ただ、多くの企業は、バブル経済崩壊後の1990年代に採用数を激減させました。いわゆる「就職氷河期」です。しかし、このときに絞り過ぎて、いま中核を担うべき40代の社員が少ないなど年齢構成がゆがんだことを反省し、景気に左右されずに一定数は必ず採ることにしている企業もあります。コロナで業績が厳しくなって採用を減らすにしても、一定数は維持する企業が多いとみられています。そんな中でもANAやJALが採用を中止したということは、それだけ切羽詰まっているということでしょう。
●コロナでANA、JALが資金難に!航空ならではの事情とは【業界研究ニュース】参照
(写真は、入場制限を全面的に解除したUSJ=7月20日、大阪市此花区)
企業の対応力に注目
どんな業界をめざすにしても、これからはコロナ後に時代に対応できる会社かどうかを見極めることが、会社選びの大きなポイントになってきます。新型コロナをめぐっては、米国の名門衣料ブランドのブルックスブラザーズの経営破綻も話題になりました。ニューヨークで創業して200年余り。米国流スーツスタイルの象徴的存在で、歴代大統領ら著名人の愛好家も多くいました。しかし米国では、コロナ禍以前から仕事着がスーツからカジュアルウェアに移り、保守的な金融街のウォール街ですら服装規定を緩める企業が出るなど「スーツ離れ」が進んでいました。そこに、コロナ禍による店舗休業、外出制限、自宅で働くテレワークの広がりが追い打ちをかけました。小売りのオンライン化に対応できなかったことも要因です。今後、テレワークがもっと一般的になれば、スーツを着る機会はさらに減るでしょう。時代の変化についていけなかった典型例です。同じアパレルでも、カジュアル化、オンライン化を積極的に進めている会社もあります。
(写真は、ブルックスブラザーズの米ニューヨーク・マディソン街の店舗=2020年7月8日)
紳士服売り場はなくなる?
ユニクロを展開するファーストリテイリングの柳井正会長兼社長(写真)は、朝日新聞のインタビューで、レナウンや米ブルックスブラザーズの経営破綻や新型コロナの影響について、こう語りました。「(新型コロナの感染拡大で)10年間(の変化)が1年間で来たって感じでしょう。時代に合わせて変化していかなければならなかったものが、なかなか変化できなかった結果だと思う」
「コロナで生活様式が変わった。生活様式が変われば、服の選び方も変わるんですよ。ドレスやスーツはほとんどの人の生活に関係しなくなったんじゃないですか」「一番いい例が、紳士服売り場だ。極論すると、ほとんどなくなるかもしれない。オンワードホールディングスや三陽商会などは今までとは違う売り場展開をしなければならないだろう。オンワードは(ファッション衣料品サイトのZOZOTOWNを運営する)ZOZOと連携するようだが、そういうふうに新しい形に変わっていく」
外食チェーンは明暗
コロナの直撃を受けた外食チェーンでも明暗が分かれました。

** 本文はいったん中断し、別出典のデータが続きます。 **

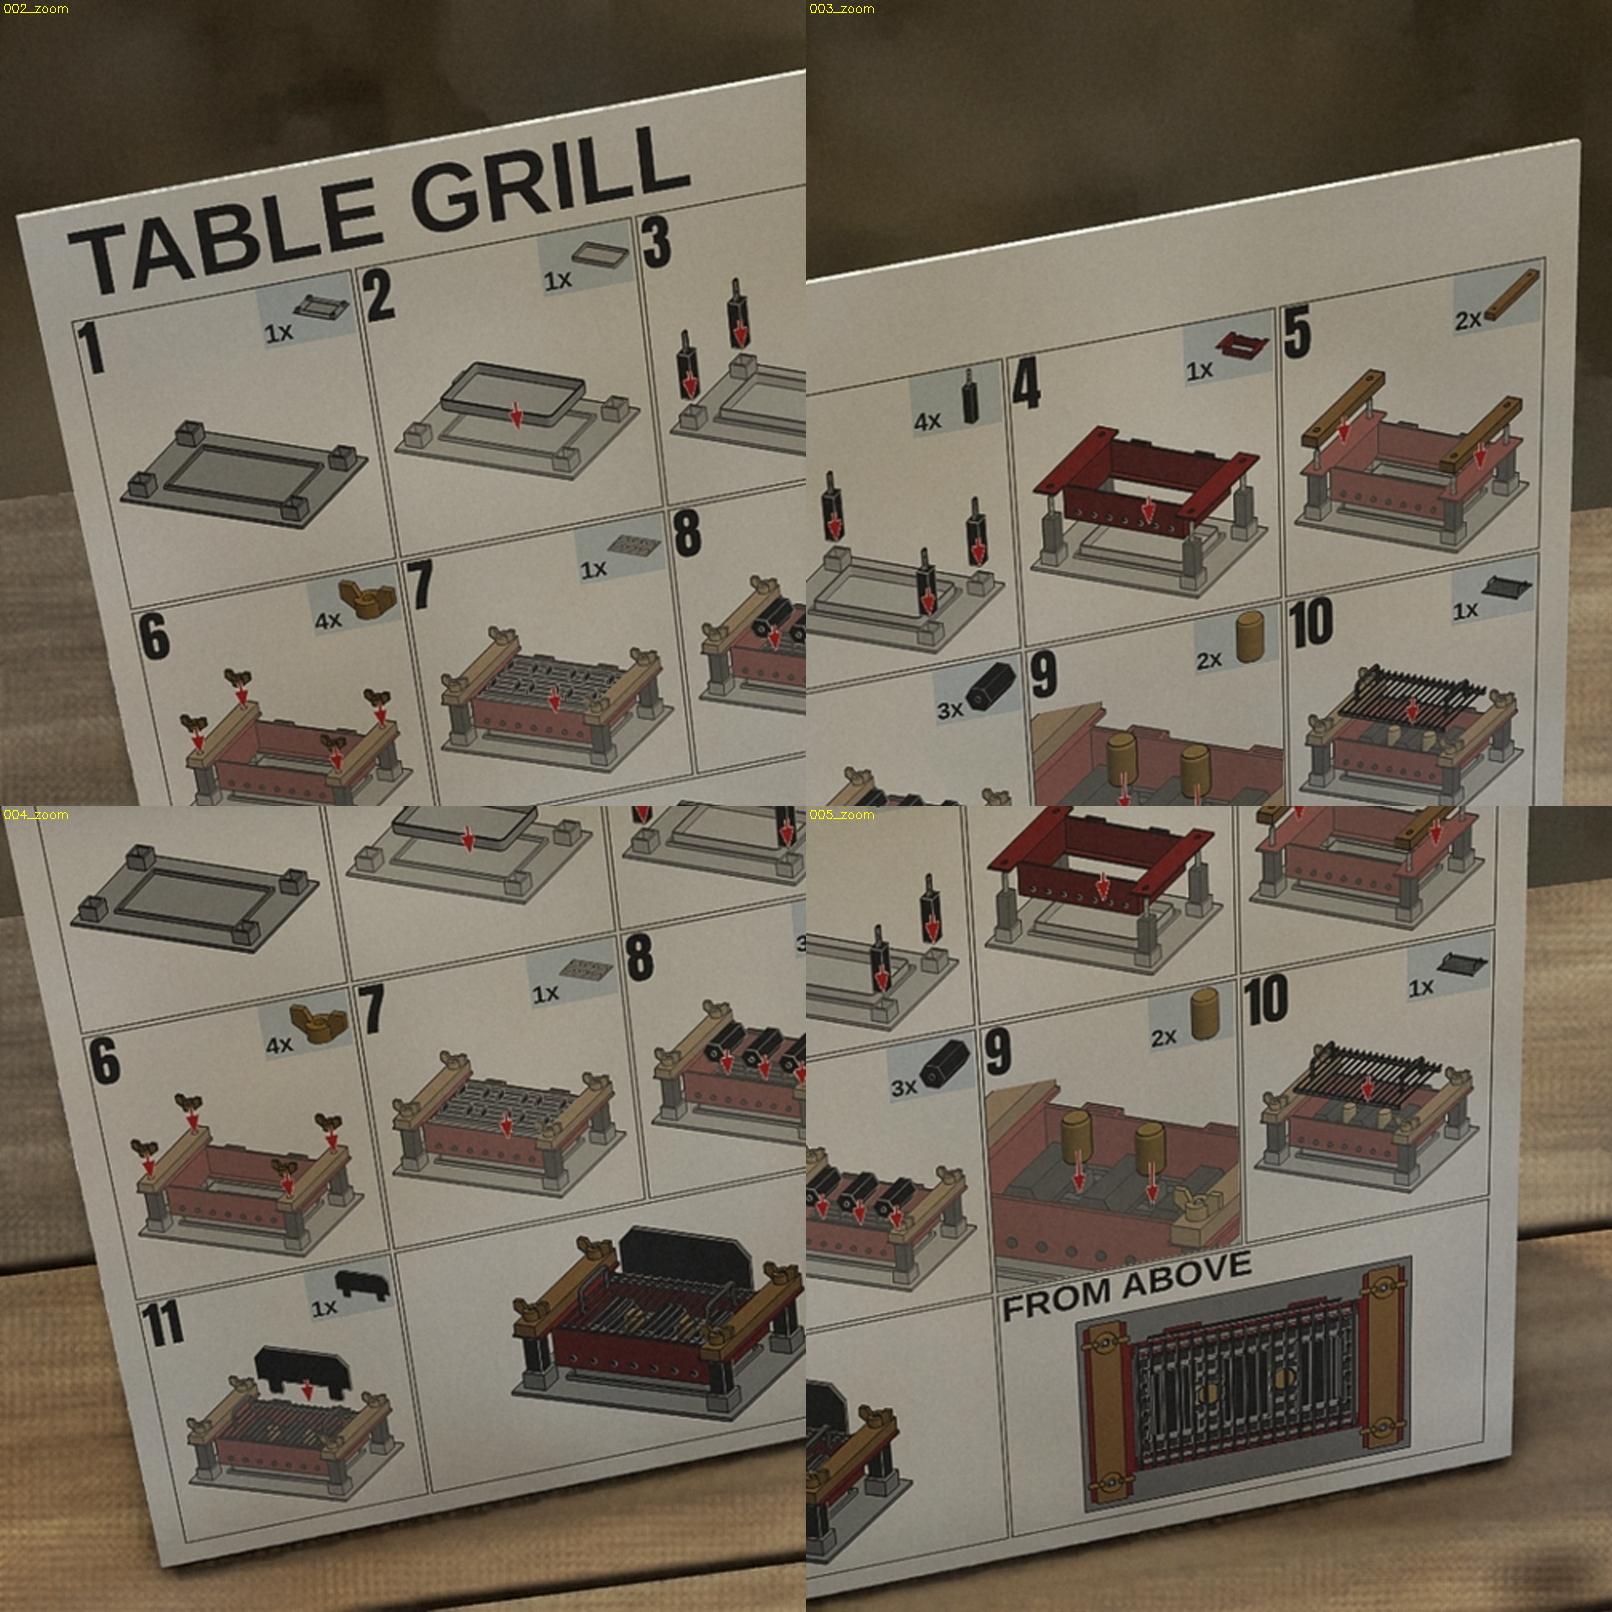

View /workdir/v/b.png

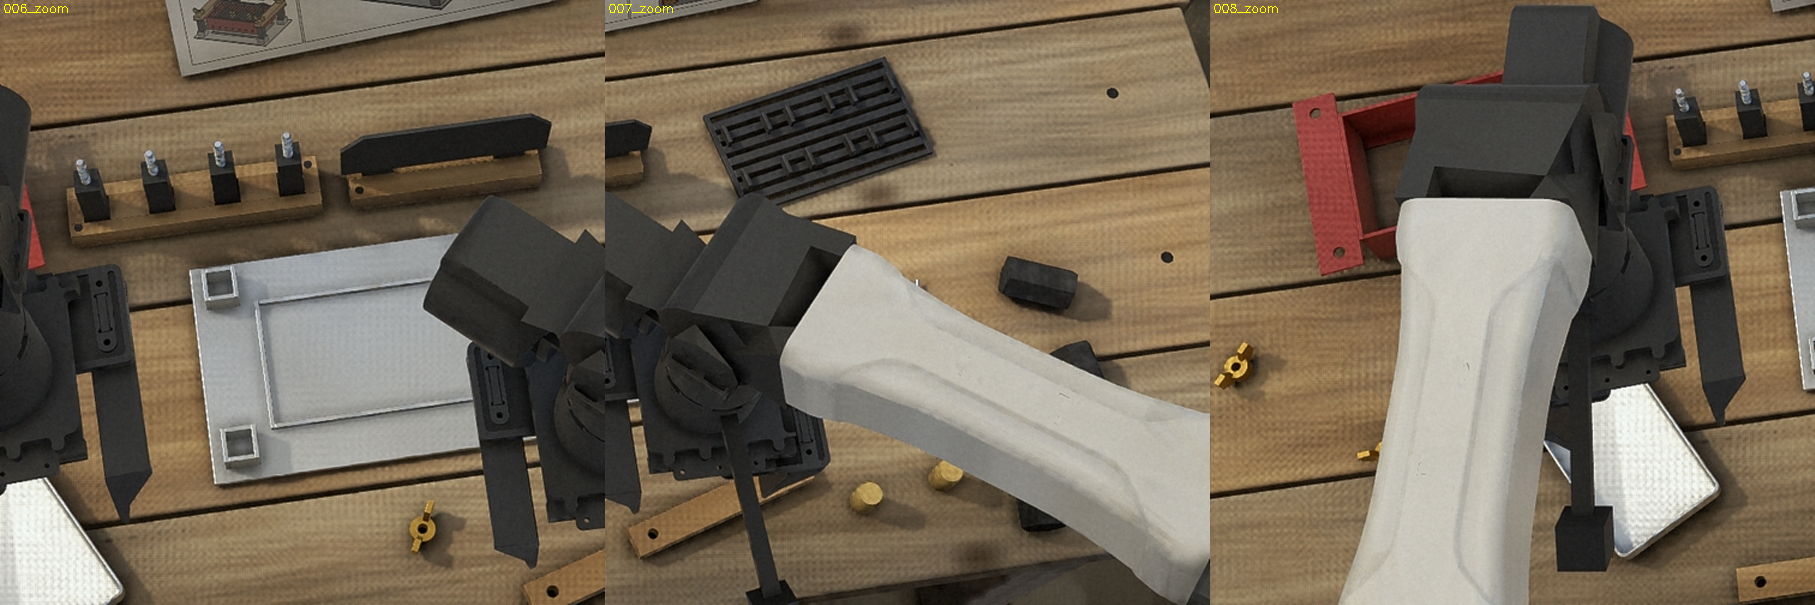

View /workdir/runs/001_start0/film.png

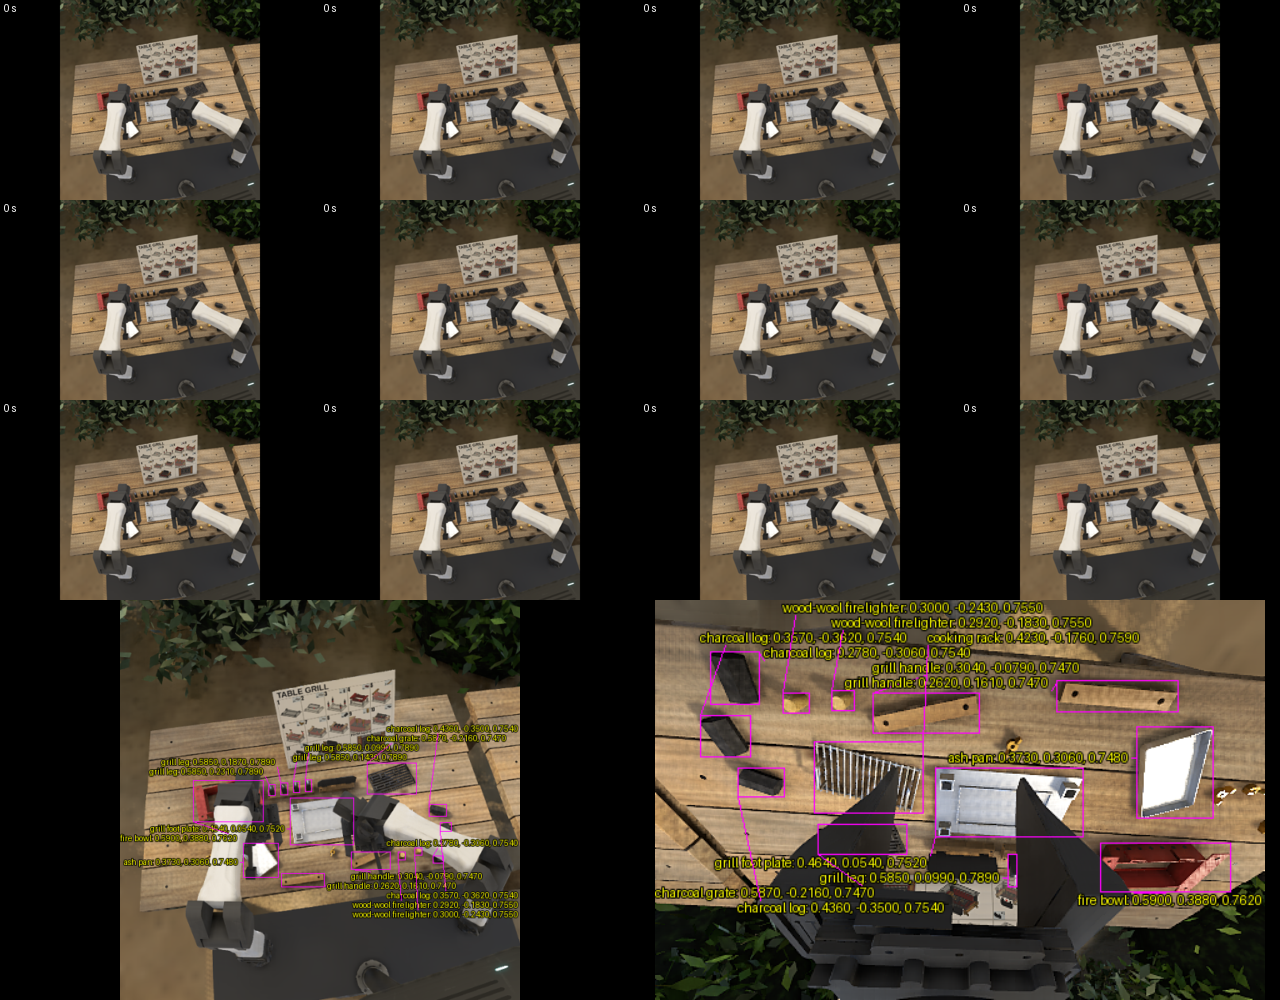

外出自粛が続いた4~5月、テイクアウトが伸びたマクドナルドやケンタッキーフライドチキンは売り上げを大きく伸ばしました。マクドナルドは、スマホで注文が完結する「モバイルオーダー」や駐車場で商品を受け取れる「パーク&ゴー」などのデジタル対応が功を奏したとみられています。業界によって、企業によって、コロナから受ける影響も、コロナ禍でとる対応も異なります。新聞の経済面などで企業の動向をしっかり押さえましょう。